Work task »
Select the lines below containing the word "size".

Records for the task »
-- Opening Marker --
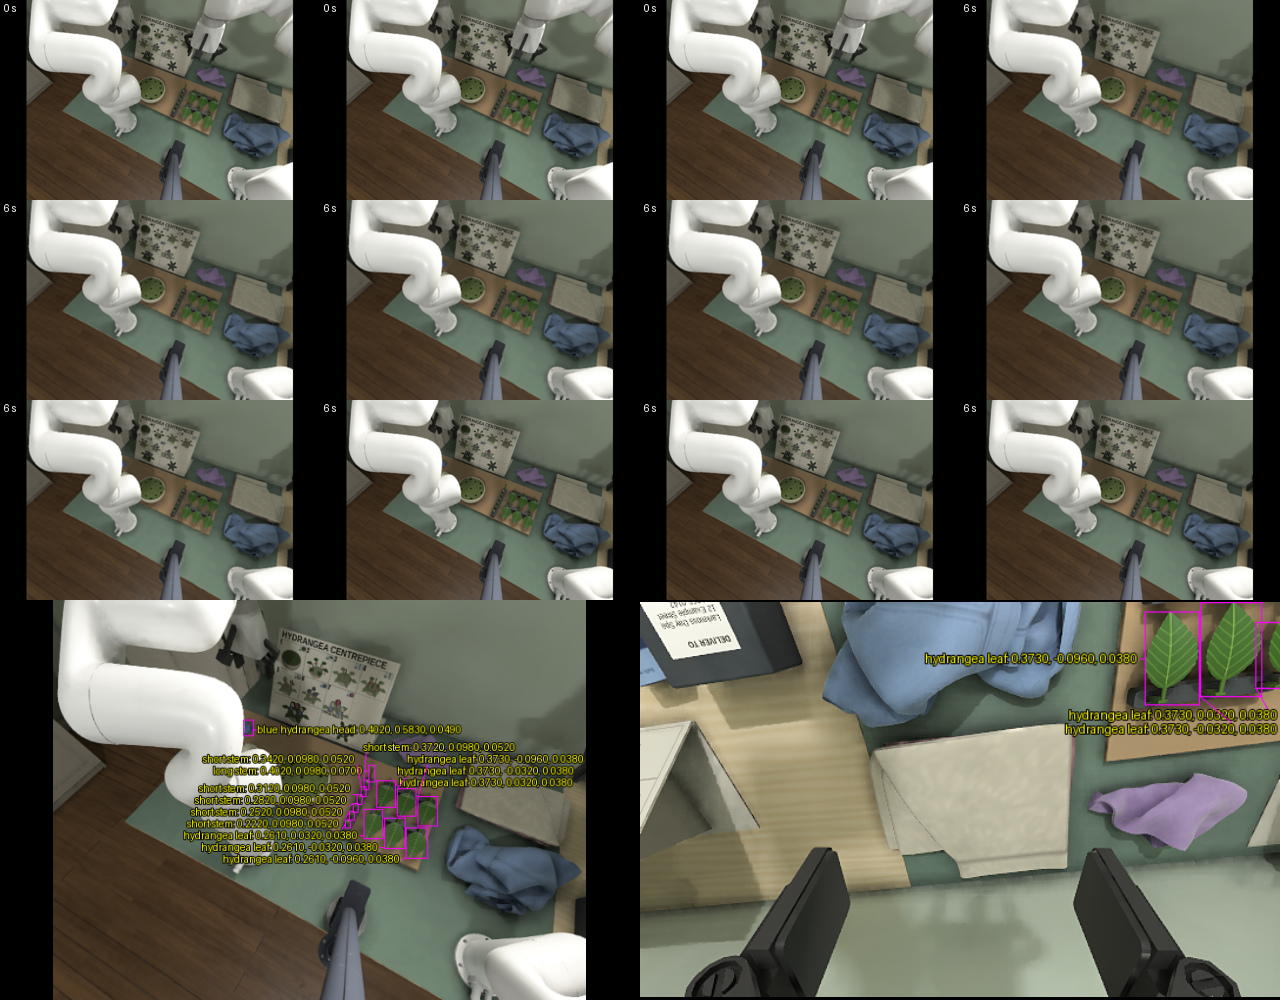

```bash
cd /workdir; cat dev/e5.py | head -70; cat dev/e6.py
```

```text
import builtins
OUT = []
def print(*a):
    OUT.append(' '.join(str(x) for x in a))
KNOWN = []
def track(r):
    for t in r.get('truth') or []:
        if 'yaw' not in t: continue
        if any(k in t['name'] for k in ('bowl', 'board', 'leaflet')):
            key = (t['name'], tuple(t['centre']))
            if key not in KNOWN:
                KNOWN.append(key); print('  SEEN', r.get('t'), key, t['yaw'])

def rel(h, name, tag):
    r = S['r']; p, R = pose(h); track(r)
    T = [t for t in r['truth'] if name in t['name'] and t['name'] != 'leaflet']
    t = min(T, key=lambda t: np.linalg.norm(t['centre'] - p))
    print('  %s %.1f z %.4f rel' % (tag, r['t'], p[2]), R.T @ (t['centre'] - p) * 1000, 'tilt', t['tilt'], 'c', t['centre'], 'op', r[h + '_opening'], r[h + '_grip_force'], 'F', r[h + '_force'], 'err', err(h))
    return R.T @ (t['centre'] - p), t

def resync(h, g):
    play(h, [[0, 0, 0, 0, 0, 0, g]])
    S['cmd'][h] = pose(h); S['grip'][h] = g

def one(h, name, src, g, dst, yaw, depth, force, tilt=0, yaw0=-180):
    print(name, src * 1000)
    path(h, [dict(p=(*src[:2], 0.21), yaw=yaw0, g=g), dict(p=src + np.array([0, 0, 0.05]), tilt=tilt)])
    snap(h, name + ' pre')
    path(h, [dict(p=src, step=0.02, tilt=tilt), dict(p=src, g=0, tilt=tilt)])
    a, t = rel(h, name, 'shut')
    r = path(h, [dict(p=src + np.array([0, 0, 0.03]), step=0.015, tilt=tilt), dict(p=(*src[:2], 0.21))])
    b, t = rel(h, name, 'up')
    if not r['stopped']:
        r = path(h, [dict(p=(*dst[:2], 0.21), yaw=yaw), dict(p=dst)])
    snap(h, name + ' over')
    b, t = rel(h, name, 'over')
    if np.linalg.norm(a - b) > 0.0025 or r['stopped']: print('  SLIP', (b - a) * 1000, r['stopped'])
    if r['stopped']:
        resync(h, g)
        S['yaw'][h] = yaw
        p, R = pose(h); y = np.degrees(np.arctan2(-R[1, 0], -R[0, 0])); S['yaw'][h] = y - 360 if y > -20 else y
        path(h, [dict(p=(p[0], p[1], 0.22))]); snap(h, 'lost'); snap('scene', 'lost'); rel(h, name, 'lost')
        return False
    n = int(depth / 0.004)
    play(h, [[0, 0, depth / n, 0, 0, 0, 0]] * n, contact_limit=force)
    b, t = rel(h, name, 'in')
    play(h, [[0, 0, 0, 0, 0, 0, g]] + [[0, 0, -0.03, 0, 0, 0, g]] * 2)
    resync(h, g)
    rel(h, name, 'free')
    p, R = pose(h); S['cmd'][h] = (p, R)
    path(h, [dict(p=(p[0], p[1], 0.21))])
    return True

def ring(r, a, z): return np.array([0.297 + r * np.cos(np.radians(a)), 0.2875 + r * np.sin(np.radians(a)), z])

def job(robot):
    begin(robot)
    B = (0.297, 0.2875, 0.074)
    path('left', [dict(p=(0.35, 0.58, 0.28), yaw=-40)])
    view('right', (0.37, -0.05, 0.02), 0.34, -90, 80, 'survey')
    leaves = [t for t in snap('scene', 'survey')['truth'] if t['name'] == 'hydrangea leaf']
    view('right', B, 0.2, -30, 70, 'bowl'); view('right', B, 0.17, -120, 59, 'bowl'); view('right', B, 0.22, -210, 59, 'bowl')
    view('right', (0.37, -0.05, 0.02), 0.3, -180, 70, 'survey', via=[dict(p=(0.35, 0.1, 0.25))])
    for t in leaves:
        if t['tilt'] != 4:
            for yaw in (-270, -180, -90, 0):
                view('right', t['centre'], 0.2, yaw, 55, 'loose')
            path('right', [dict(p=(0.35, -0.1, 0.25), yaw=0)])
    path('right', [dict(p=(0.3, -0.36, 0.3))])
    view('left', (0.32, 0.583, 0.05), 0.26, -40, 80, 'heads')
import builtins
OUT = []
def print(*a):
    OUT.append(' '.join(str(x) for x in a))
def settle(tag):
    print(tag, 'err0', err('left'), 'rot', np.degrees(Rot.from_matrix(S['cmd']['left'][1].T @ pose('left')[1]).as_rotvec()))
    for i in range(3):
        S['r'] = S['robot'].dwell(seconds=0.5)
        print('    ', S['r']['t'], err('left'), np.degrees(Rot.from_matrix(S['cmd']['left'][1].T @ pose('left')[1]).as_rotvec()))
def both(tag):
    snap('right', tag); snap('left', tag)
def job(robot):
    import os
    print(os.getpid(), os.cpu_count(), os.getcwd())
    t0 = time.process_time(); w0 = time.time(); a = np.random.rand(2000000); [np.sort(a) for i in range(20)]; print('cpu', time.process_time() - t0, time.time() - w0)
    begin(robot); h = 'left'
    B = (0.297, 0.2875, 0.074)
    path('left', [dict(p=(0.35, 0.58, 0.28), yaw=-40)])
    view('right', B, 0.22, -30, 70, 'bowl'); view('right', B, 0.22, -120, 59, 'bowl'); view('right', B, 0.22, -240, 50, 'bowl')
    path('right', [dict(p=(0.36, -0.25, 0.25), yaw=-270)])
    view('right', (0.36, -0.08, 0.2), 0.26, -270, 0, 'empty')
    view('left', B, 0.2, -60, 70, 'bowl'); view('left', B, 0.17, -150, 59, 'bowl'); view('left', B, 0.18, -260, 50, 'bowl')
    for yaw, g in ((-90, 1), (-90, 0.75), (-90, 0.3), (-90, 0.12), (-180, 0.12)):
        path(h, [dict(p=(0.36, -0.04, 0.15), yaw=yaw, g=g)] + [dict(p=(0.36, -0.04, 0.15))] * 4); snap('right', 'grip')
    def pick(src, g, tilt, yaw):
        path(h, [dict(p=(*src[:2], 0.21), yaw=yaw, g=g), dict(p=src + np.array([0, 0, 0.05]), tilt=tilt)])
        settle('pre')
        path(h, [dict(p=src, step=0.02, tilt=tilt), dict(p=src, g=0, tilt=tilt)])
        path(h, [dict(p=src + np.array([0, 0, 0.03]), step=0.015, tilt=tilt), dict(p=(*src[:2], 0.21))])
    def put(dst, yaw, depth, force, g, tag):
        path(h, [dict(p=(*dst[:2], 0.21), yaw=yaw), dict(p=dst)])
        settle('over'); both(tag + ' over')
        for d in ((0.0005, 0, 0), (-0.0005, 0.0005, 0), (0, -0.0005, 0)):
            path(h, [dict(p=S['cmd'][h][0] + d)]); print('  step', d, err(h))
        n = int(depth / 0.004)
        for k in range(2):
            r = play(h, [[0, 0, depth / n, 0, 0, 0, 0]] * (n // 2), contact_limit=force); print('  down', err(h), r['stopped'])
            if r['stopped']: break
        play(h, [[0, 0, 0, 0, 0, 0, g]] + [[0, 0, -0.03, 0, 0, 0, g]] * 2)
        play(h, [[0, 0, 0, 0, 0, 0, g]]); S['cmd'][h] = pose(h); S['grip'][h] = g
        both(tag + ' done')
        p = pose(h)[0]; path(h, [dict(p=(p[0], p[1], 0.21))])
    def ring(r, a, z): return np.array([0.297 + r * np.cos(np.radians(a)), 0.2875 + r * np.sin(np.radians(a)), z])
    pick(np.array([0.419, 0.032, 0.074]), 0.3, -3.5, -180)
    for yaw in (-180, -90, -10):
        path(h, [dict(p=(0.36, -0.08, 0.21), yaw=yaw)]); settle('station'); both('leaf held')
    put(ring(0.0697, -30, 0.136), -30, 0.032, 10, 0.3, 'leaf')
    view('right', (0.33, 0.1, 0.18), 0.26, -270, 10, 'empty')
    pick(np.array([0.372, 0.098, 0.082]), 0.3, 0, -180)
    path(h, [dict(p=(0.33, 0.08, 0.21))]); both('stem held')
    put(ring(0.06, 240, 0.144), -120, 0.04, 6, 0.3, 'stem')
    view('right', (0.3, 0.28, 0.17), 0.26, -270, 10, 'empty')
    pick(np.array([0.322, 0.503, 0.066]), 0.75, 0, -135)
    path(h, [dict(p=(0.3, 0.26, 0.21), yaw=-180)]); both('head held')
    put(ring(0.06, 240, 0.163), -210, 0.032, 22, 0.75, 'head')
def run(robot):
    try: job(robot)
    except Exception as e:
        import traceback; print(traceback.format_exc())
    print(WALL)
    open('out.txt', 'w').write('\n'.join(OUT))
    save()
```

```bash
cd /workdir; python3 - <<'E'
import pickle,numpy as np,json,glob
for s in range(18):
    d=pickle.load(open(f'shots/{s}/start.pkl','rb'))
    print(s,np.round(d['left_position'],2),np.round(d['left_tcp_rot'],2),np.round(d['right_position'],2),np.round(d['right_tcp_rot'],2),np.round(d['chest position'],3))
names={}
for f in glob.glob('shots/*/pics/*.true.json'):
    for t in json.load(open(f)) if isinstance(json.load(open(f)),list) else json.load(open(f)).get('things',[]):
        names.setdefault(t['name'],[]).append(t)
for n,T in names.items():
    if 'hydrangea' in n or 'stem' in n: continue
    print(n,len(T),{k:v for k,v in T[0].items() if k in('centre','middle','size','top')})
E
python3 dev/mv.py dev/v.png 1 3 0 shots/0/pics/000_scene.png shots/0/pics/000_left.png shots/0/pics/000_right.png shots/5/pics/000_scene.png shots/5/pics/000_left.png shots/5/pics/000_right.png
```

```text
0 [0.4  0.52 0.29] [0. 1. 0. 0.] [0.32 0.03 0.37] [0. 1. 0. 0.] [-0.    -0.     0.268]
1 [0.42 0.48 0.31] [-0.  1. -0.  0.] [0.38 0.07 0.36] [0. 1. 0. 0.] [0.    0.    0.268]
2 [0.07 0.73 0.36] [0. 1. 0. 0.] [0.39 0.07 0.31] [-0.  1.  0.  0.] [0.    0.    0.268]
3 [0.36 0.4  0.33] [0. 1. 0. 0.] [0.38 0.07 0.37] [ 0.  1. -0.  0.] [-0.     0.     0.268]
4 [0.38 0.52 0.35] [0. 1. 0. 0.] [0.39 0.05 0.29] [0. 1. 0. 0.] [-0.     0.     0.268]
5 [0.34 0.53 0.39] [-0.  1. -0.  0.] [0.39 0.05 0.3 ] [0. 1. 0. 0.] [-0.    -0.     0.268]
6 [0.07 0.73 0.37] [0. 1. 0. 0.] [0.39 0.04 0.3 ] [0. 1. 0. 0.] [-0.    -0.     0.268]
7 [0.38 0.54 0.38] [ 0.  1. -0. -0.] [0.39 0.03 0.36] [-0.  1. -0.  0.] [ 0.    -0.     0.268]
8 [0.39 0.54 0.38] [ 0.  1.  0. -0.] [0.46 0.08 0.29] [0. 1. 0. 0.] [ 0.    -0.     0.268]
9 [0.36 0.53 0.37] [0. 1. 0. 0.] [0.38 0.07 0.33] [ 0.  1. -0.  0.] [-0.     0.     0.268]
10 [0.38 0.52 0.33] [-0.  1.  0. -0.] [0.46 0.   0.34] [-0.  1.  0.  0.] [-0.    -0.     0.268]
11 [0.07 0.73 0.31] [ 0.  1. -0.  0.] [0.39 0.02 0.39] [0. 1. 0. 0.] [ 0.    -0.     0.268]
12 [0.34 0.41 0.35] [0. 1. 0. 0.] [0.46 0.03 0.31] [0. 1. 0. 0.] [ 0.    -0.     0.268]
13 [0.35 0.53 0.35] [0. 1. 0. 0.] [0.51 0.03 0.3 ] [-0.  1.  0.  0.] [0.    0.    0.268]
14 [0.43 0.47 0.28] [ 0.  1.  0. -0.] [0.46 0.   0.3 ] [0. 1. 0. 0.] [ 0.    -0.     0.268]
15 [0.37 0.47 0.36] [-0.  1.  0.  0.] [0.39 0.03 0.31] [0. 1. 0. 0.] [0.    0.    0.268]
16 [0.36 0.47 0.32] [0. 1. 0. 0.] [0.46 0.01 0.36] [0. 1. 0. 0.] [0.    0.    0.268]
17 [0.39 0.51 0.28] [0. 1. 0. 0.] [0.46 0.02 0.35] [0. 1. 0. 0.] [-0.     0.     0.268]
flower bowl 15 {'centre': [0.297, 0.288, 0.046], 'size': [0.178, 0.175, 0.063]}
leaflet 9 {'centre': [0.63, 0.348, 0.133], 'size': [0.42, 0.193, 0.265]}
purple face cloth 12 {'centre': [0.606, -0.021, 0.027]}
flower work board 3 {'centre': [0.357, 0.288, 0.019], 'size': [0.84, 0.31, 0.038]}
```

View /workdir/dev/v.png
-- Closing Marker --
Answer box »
    print(n,len(T),{k:v for k,v in T[0].items() if k in('centre','middle','size','top')})
flower bowl 15 {'centre': [0.297, 0.288, 0.046], 'size': [0.178, 0.175, 0.063]}
leaflet 9 {'centre': [0.63, 0.348, 0.133], 'size': [0.42, 0.193, 0.265]}
flower work board 3 {'centre': [0.357, 0.288, 0.019], 'size': [0.84, 0.31, 0.038]}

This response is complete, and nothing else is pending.